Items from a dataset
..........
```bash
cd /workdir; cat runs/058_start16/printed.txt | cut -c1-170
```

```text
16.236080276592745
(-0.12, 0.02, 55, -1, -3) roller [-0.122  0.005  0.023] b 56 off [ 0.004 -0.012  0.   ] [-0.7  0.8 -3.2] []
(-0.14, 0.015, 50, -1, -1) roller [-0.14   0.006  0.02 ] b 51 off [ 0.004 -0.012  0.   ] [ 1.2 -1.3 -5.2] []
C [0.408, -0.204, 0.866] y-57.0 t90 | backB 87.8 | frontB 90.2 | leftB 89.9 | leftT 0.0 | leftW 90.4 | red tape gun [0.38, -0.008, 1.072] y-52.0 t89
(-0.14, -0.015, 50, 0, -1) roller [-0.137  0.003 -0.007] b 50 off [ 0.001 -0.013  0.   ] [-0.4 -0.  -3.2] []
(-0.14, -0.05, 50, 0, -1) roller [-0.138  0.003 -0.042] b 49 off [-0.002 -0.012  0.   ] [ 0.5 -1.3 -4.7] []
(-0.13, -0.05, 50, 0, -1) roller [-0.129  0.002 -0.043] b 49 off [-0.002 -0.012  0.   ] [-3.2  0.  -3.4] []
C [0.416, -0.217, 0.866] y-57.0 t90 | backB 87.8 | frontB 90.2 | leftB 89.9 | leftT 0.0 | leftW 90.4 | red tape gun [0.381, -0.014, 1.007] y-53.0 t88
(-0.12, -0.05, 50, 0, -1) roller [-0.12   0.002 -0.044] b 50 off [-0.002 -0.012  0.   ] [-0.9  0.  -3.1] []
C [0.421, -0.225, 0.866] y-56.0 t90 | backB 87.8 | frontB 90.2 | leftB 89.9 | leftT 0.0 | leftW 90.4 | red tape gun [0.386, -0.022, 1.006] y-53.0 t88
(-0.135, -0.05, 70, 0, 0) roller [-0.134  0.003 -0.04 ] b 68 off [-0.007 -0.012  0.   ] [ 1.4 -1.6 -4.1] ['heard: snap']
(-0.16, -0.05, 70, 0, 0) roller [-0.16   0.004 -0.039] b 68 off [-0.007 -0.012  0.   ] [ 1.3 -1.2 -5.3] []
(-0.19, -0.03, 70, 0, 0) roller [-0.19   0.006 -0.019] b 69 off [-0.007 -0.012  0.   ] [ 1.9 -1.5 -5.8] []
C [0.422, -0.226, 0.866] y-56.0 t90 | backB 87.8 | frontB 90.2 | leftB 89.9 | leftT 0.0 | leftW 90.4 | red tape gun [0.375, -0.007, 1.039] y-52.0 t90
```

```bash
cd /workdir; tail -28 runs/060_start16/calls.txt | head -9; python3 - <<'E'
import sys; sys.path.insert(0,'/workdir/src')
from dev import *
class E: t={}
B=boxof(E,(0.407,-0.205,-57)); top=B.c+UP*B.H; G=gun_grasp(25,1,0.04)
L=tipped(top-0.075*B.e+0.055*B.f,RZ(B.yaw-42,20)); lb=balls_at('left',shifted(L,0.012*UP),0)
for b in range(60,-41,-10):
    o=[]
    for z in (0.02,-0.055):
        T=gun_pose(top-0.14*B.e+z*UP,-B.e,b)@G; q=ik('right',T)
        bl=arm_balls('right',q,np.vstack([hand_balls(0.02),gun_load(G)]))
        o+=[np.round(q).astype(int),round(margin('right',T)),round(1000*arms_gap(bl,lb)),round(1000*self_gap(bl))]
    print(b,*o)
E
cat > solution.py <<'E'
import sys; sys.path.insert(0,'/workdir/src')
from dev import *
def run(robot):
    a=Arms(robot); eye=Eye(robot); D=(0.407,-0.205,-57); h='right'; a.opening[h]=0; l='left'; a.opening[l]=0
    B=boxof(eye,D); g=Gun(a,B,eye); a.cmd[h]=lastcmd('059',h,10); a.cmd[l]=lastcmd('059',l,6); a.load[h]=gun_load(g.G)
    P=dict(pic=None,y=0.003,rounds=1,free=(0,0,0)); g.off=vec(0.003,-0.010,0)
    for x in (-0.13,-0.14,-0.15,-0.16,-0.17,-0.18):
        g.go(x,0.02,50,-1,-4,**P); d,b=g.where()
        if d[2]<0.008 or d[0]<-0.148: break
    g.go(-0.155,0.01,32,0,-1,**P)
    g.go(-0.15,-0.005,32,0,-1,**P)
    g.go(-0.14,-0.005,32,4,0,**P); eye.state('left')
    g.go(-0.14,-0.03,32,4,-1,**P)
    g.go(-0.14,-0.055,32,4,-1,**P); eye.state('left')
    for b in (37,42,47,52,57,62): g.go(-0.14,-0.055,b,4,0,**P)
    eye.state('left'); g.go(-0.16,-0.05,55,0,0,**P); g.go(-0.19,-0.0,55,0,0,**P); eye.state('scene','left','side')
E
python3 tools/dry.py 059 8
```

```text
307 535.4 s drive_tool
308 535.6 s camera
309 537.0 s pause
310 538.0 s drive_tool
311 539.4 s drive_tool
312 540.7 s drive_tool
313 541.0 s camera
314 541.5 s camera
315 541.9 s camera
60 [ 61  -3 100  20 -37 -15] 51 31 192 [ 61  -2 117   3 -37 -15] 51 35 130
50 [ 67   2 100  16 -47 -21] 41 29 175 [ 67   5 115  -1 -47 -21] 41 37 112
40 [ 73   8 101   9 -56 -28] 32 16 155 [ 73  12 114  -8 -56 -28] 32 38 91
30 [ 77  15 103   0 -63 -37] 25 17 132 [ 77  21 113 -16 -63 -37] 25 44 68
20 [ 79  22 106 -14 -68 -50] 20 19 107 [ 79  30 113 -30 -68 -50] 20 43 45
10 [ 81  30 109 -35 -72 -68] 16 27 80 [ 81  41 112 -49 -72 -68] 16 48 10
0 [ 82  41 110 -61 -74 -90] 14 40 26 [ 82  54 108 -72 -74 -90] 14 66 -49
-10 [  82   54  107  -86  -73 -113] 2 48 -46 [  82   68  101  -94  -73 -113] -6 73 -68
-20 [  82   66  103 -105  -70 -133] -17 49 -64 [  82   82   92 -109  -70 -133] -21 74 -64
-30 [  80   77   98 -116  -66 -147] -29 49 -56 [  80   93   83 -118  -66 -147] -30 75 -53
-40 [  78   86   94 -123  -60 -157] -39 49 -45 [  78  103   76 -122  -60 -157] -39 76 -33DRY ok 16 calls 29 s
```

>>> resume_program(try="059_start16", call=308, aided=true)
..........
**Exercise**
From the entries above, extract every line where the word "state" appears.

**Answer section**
    g.go(-0.14,-0.005,32,4,0,**P); eye.state('left')
    g.go(-0.14,-0.055,32,4,-1,**P); eye.state('left')
    eye.state('left'); g.go(-0.16,-0.05,55,0,0,**P); g.go(-0.19,-0.0,55,0,0,**P); eye.state('scene','left','side')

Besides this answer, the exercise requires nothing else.